Ok I am really not a Tesla short and I don't think I made any factual errors at all.
#1 - if there is so much demand, why are there 400 cars in Fremont that aren't already assigned to people with reservations? Why are there ANY cars that are sitting around hoping someone will come to Fremont on a hot Sunday to drive them off?
There are numerous legitimate reason these cars are sitting around.
Let's say that your logistical transport capability is to move out 4,000 cars per week across all the numerous transport companies you utilize, but your factory is producing 1,000 cars a week.
You know that your transport capability will be improving but meanwhile you are sitting on a backlog of cars.
Do you just let the cars pile up, or do you start releasing some of them locally where no transport is required and then build a new one for the person waiting 5,000 miles away for it? Seems to me that's exactly what they are doing.
Any manufacturer has about a 10% rework rate IIRC on new car builds. Tesla has those too. A car that has a bad battery etc, is not put in a wood chipper. Tesla needs to fix the car and then sell it. It might be faster to turn around those cars at the assembly plant, where re-work is being completed on a daily basis rather than re-working the car, then matching it to a customer, then shipping it.
#2 - I don't think you have any basis for saying that. Fact is they are literally begging people even on the 1-800 number to see if they will switch to a white interior. White interiors are getting assigned a lot faster by all accounts. And from what people have posted on this thread, white interiors have been overrepresented on the Fremont lot for this "delivery experience event".
You have a different definition of "begging" than I do. As to prioritizing white interiors... well, assuming Tesla pays the same amount for the material, that is another $1500 in pure profit by trying to deliver white interior cars on the AWD builds. $1500 per car might not seem like much, but if they are on the bubble for a profitable quarter by something like $10M-$20M suddenly every $1K of profit becomes a huge deal.
#3 - I don't think it's ever a good sign when your president of global sales and service (jon McNeill), TWO chief accounting officers (Eric Branderiz and Dave Morton), treasurer and VP of finance (Susan Repo), VP of autopilot (Jim Keller), Director of field performance engineering (Matthew Schwall), VP of energy sales and operations (Cal Lankton). VP of worldwide service (Karim Bousta), director of manufacturing (Yannick Roux), director of engineering (Paul Lomagino), engineering lead (Doug Field), deputy general counsel (Jeff Fisher), head of HR (Gaby Toledano), and VP of communications (Sarah O'Brien) have ALL left in 9 months. I can't tell you who matters how much but all these people jumping ship just as Tesla is supposedly about to accelerate sales is worrisome to me.

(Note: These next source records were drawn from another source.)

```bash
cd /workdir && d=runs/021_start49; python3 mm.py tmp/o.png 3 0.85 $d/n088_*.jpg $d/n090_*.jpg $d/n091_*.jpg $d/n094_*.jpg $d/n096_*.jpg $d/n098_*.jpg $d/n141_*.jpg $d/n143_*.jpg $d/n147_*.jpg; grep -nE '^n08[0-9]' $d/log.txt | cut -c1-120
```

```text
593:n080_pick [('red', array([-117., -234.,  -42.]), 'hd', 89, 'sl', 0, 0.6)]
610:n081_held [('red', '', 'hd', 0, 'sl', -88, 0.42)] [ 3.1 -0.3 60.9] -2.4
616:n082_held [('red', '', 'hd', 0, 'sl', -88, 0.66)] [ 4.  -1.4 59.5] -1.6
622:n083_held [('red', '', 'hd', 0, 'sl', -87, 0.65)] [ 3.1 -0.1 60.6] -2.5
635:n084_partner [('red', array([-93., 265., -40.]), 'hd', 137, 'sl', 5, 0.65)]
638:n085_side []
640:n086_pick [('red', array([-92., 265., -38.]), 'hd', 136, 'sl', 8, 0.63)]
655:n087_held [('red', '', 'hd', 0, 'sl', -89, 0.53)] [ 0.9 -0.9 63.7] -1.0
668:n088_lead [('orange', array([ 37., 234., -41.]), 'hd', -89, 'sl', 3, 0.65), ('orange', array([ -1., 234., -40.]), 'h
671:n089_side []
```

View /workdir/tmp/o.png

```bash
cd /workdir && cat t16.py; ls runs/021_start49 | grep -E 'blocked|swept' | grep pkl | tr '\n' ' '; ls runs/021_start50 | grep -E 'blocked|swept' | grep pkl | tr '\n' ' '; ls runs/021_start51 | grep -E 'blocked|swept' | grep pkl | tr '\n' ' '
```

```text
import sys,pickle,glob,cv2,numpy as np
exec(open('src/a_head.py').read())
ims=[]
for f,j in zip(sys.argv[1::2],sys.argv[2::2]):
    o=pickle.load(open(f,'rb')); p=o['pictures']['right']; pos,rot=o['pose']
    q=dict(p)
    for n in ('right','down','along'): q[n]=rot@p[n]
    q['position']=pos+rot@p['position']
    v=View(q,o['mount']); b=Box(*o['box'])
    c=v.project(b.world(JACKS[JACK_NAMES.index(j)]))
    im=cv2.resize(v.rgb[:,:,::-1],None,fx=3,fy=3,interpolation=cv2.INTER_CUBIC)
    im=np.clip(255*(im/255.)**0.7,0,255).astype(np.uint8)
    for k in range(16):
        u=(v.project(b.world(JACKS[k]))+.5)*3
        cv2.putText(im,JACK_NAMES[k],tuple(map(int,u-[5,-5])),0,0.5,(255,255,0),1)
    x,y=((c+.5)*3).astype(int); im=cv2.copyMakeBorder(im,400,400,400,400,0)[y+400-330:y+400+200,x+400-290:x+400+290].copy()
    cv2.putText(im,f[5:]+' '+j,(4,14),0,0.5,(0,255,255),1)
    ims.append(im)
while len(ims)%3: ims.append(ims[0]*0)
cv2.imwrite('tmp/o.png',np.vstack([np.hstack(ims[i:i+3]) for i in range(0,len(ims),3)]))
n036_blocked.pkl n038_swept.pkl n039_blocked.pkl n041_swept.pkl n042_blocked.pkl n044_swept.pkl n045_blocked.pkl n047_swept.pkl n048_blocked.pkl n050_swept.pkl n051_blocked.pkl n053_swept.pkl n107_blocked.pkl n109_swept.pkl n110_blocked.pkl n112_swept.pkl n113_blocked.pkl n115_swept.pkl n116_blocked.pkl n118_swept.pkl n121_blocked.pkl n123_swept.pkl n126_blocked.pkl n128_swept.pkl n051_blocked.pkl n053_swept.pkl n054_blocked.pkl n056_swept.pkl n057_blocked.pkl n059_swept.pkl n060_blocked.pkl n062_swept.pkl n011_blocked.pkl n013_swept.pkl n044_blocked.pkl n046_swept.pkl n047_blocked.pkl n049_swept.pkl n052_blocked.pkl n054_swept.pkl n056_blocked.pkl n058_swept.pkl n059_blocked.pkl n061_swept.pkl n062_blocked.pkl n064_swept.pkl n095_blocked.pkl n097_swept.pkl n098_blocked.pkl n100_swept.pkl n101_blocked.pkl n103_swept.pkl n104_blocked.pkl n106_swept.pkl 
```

Well, if you have this many concerns about which execs are leaving Tesla don't buy the product. There are many more in line behind you.
Let me put it this way. Tesla is the Apple of cars. The people buying Tesla cars, more than likely, make up the top 5% of automotive customers in terms of credit worthiness, influence, income level, education, etc. These are highly highly desirable customers. Tesla has this market captured. Even if Tesla goes bankrupt tomorrow they have sold hundreds of thousands of cars... someone is going to desperately want the Tesla carcass if that is the case.
I'm not a Tesla short or a troll. I love the cars, my jaw literally hit the ground the first time I drove the model 3 (had never driven a Tesla before). I still have $3500 in Tesla's pocket and will be happy to give them the other $57K whenever my AWD-nonP MSM 19" EAP shows up. I have solar in my house and believe 10000% in electrification and the overall Tesla/SolarCity mission. I have relatives that work in the Gigafactory. But not being concerned about how the last few weeks/months have gone is basically being willfully blind.
This one is best addressed by a quote from my dearly departed Grandfather.... "you pay your money and you take your chances".